Neutron radiation

Neutron radiation is ionizing radiation, which consists of free neutrons ( kinetic energy with may different ).

Since neutrons are electrically neutral, the charges of the nuclei and the electrons have no influence into matter on their movement. Neutron radiation penetrates matter thus relatively easy. The ionizing effect arises indirectly, usually by engaging in atomic nuclei and their constituents (eg protons), which in turn act ionizing. Such collisions the neutrons of lower energy (slower) are.

The main effect of slow, especially thermal neutrons based on their ability to attach to atomic nuclei ( neutron capture ). Here, an isotope of that atom with increased by one mass number forms. Many of these isotopes are radioactive, so that also may occur long after neutron irradiation radiation. The free state of the neutron - and thus the neutron beams - ends in a material environment in a very short time, almost always in such a capture reaction; very few neutrons "experience" their radioactive decay.

Swell

Cosmic radiation is in the atmosphere or on the ground by interaction with molecules natural neutron radiation free. Due to the natural decay of atomic nuclei neutron radiation occurs rarely; placing them artificially ago with the help of neutron sources. In nuclear reactor neutrons are released during nuclear fission, as well as in nuclear fusion.

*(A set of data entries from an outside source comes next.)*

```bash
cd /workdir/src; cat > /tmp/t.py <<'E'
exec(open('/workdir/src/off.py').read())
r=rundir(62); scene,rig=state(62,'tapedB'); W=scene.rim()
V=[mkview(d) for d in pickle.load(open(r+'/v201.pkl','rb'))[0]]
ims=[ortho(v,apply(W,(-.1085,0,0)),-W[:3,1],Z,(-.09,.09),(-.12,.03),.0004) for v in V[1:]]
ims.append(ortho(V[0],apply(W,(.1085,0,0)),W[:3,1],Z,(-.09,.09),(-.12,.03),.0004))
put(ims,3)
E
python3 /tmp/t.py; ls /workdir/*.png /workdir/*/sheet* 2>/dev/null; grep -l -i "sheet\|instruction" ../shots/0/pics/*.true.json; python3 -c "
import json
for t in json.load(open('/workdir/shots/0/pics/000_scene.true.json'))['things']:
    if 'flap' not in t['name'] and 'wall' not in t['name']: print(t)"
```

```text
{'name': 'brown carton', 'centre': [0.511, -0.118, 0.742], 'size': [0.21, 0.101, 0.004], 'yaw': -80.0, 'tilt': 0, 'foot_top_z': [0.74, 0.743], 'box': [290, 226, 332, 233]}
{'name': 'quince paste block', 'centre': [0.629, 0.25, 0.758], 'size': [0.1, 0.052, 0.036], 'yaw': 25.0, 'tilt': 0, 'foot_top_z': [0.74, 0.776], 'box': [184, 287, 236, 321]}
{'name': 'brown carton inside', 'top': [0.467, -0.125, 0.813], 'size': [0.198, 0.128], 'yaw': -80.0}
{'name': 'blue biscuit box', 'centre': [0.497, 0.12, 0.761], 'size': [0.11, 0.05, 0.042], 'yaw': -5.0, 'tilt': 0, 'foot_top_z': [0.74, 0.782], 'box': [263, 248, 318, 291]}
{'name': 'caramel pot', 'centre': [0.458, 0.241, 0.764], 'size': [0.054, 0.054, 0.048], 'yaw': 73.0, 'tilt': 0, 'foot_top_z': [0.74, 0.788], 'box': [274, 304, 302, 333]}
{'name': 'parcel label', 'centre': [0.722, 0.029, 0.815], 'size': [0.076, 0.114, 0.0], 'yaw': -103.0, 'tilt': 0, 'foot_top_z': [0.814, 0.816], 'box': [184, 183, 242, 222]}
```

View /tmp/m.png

Another strong source of neutron bombs. They should kill with the help of neutron radiation people in the target area, but leave buildings and infrastructure relatively undamaged, so as to allow a re-use.

Use

In Materials Research Neutron beams are used to determine the atomic or molecular structure of solids ( neutron scattering). For monitoring the subcriticality of a nuclear reactor, the neutron radiation can be used such as a radium -beryllium neutron source. In the radiation therapy of malignant tumors was trying to kill cancer cells with neutron beams - but were quickly severe side effects in healthy tissue, which led to a shift away from the use of neutrons in radiation oncology.

Harmful effect on living organisms

The most harmful effect of fast neutrons in living tissue is the elastic scattering on hydrogen. It produces recoil protons, which in turn, and thus be harmful strongly ionizing in the tissue.

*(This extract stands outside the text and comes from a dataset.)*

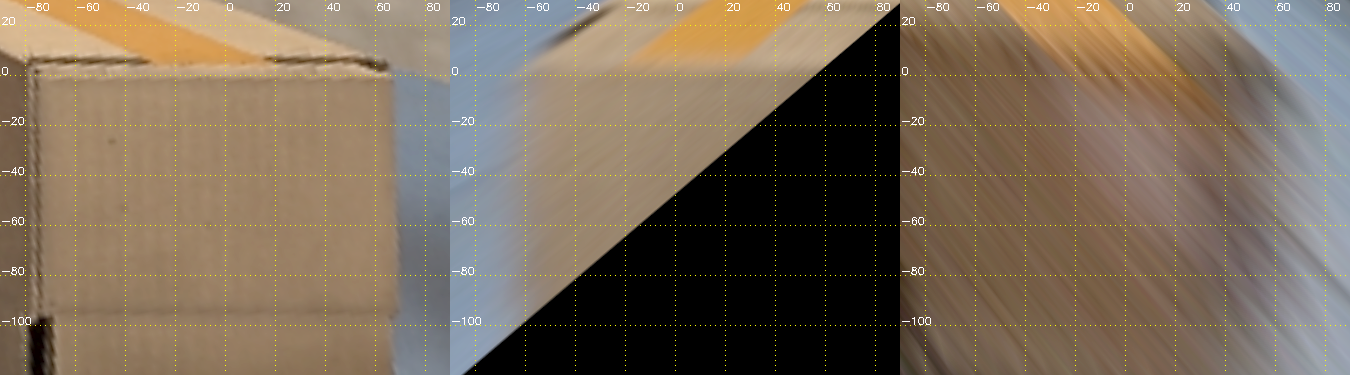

An indirect damage caused by thermal neutron radiation is due to the gamma radiation that occurs when the neutron capture on hydrogen.

The harmfulness of neutron radiation is also reflected in the high radiation weighting factors of the German Strahlenschutzverordung with values ​​5 to 20

In addition, rapid as well as thermal neutron radiation convert stable atomic nuclei by nuclear reactions in radioactive nuclei - the so-called activation.

Shielding

The shielding of neutron radiation is usually done with multiple processes (see also shielding (radiation) ): A moderator, such as water, paraffin or PVC, brakes fast free neutrons and converts part of the kinetic energy into heat. The thermal neutrons are then absorbed by, for example, cadmium or boron. The accompanying gamma radiation can finally be reduced by a layer of lead.